North Alabama SC
- Full name: North Alabama Soccer Coalition
- Founded: 2008
- Stadium: John Hunt Park Championship Soccer Stadium
- League: National Premier Soccer League USL League Two
- Website: http://northalabamasc.org/
| Home colours |

= North Alabama SC =

North Alabama Soccer Coalition is an American soccer team based in Huntsville, Alabama. The team is a member of the National Premier Soccer League (NPSL), the fourth tier of the American Soccer Pyramid, and plays in the Southeast Conference. The NPSL is officially affiliated to the United States Adult Soccer Association (USASA) and qualifies for the U.S. Open Cup. It is generally considered to be the level of competition behind Major League Soccer (MLS), the USL Championship, USL League One, and roughly equal with USL League Two.

== History ==
Before forming together into 2008 North Alabama SC was originally two separate entities; the Alabama: KICKS Futbol Club and Huntsville Soccer Club (formed in 1999). The club was formed as a club that allowed for recreational, independent, nonprofit organization that provided for boy and girl youth groups.

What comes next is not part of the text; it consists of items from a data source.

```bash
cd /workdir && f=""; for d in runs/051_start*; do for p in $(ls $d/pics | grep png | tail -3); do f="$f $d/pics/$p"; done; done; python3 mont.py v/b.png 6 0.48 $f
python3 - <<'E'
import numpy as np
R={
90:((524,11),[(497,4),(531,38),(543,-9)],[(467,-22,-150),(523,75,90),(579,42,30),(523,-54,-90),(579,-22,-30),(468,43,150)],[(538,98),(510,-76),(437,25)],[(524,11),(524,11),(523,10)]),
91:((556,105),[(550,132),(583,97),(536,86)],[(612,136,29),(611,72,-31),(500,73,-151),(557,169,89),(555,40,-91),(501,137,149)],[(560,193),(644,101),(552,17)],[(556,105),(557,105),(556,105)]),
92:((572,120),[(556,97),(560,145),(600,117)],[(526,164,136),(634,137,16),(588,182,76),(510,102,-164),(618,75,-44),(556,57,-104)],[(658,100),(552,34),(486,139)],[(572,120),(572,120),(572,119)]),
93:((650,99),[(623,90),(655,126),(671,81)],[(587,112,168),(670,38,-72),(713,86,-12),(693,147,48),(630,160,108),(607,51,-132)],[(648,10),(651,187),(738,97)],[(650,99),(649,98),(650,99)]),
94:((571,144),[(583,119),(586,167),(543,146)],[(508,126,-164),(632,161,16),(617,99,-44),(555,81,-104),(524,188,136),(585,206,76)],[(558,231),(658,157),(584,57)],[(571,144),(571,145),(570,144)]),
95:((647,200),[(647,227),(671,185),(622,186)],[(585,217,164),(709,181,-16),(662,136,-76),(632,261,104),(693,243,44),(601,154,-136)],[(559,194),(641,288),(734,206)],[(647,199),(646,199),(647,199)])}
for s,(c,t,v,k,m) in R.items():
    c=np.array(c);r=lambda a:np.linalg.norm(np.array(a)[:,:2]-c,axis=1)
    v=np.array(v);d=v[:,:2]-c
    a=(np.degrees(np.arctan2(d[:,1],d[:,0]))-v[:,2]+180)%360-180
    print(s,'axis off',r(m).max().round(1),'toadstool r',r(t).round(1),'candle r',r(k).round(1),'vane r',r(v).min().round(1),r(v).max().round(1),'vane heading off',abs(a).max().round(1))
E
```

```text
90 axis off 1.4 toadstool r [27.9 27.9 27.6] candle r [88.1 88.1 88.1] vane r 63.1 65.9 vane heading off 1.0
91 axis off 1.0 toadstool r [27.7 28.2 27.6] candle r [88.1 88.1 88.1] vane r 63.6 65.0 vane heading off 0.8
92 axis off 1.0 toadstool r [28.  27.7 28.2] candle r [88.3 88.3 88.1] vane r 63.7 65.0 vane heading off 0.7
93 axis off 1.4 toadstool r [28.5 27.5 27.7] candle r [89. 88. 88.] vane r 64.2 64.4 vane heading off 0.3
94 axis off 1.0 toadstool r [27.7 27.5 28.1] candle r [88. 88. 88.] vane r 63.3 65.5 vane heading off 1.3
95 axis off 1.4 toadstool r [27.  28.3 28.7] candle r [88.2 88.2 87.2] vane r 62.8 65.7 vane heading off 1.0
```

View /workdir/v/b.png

After the merger, it grew the total number of players to over 600 and allowed for all skills levels and ages to come and compete.

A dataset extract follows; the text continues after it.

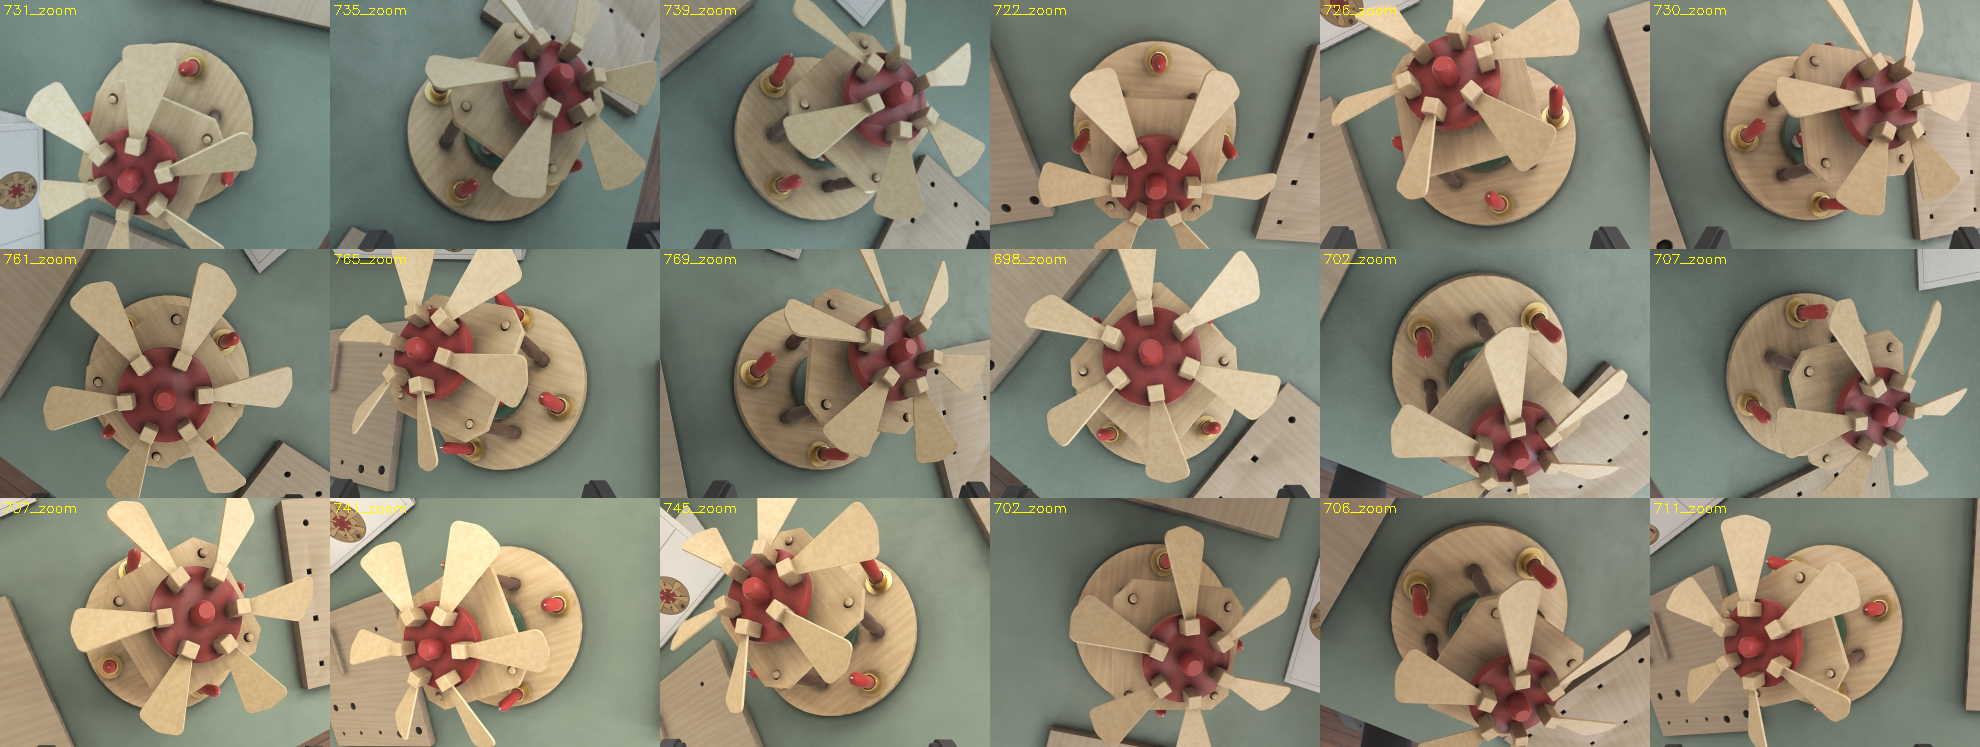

=== Joining the National Premier Soccer League ===
In 2019, North Alabama officially launched their first Women's Premier Soccer League team and then in 2020, they rebranded from the Huntsville Futbol Club to North Alabama SC to represent their community.

Since their creation, North Alabama SC has won over 50 Alabama State Championships, made over 100 Final Four appearances, and produced several Regional ODP players.